Mais L. Hardaway a transmis des leçons de vie cruciales à son fils. Stevie Wonder a précisé qu'il s'agissait de « persévérer, ne jamais avoir honte [et] ne pas se laisser submerger par son passé ». Ces mantras lui ont donné confiance en lui et permis de franchir les obstacles placés sur son chemin.

« Quand j’étais petit, les enfants se moquaient de moi parce que j’étais aveugle », a confié S. Wonder. « Mais ça m'a rendu encore plus curieux. 'Comment puis-je grimper dans cet arbre et récupérer une pomme pour cette fille ?' C’est ce qui comptait à mes yeux ». Le jeune garçon aveugle n’allait pas laisser son handicap le démoraliser ou le définir.

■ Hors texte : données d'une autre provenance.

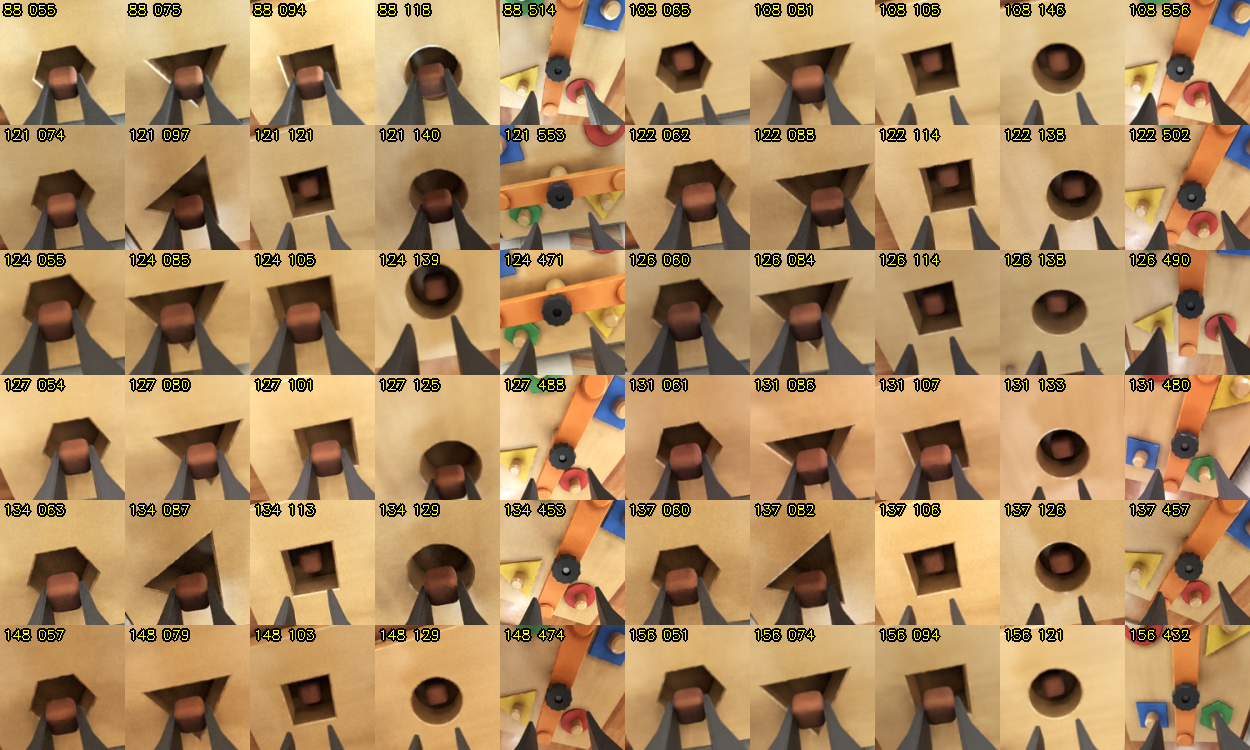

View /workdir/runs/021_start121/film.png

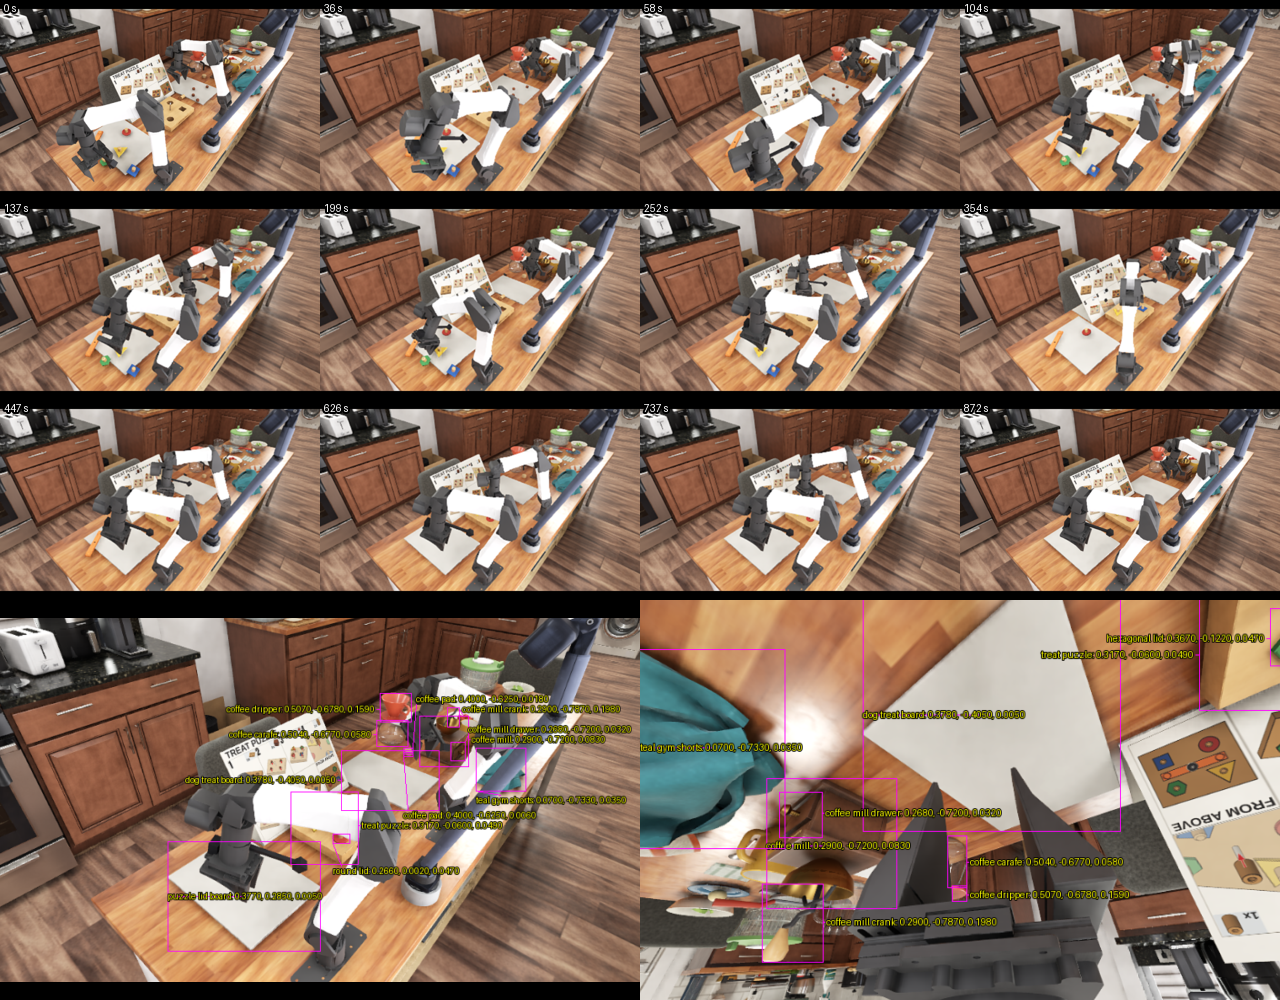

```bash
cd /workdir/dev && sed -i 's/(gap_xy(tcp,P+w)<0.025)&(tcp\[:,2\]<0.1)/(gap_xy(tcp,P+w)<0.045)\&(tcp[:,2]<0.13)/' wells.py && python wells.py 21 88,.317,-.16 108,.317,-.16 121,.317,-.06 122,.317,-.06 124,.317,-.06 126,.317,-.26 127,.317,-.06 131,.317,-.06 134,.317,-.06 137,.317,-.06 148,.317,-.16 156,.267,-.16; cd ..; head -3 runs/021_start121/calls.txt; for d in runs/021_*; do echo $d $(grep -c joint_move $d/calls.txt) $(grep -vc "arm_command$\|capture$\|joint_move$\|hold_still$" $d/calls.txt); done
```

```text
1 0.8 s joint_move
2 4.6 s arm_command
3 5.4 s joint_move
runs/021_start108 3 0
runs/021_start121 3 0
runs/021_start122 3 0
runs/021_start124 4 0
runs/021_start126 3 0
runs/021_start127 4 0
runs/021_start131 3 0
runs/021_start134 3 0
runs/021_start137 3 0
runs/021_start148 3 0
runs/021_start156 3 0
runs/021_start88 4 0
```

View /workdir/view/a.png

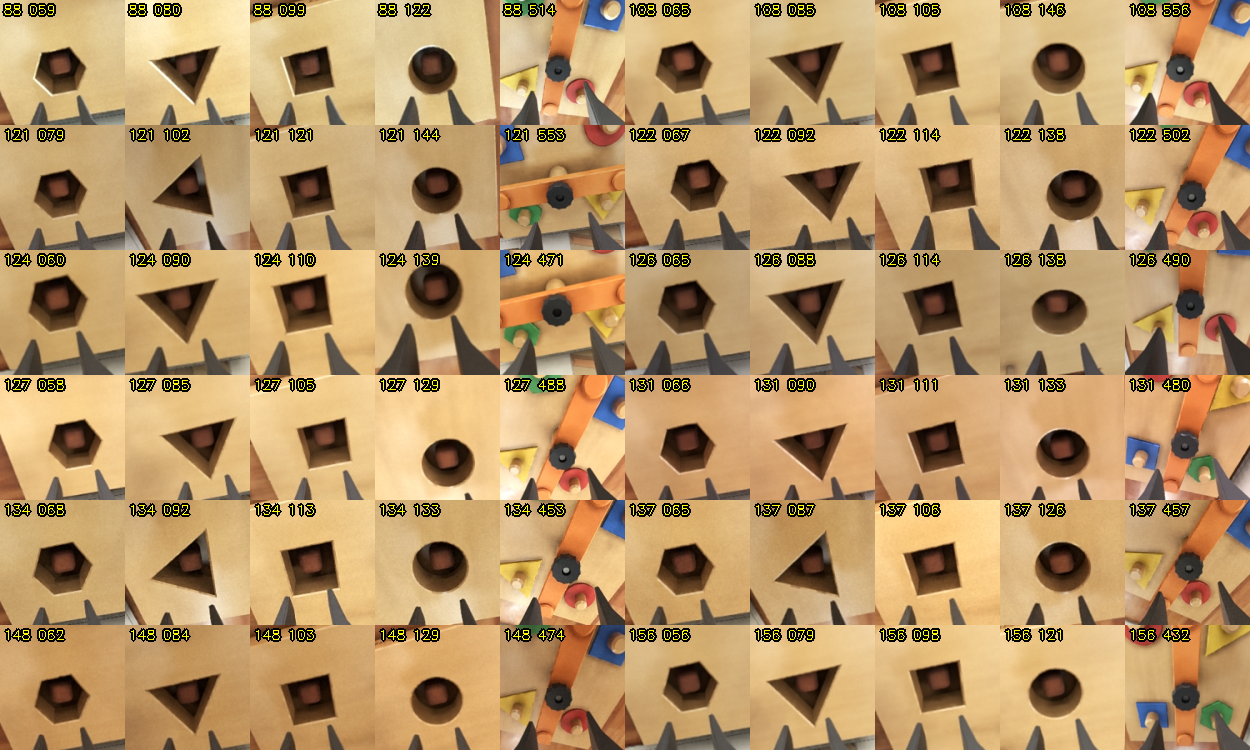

Il avait suffisamment de bon sens grâce à sa mère.

En réalité, S. Wonder a confié que sa mère l’avait aidé à rejeter l’idée qu’il était handicapé. Elle l’avait notamment laissé faire ses propres erreurs, tout en étant à ses côtés au cas où. La star a expliqué à Oprah : « [Ma mère] n'était pas toujours sur mon dos. Elle n’était pas du genre 'Ne fais pas ça !' ou 'Attention, tu vas tomber !'.

Stevie Wonder a précisé : « [Ma mère] me disait de faire attention, mais impossible de m'arrêter. Elle était juste suffisamment rapide pour me rattraper. Elle savait que je devais apprendre et plus elle me laissait faire, plus elle était en mesure de lâcher prise ». Cette approche semble avoir porté ses fruits, à en croire la carrière incroyable et révolutionnaire de Stevie Wonder.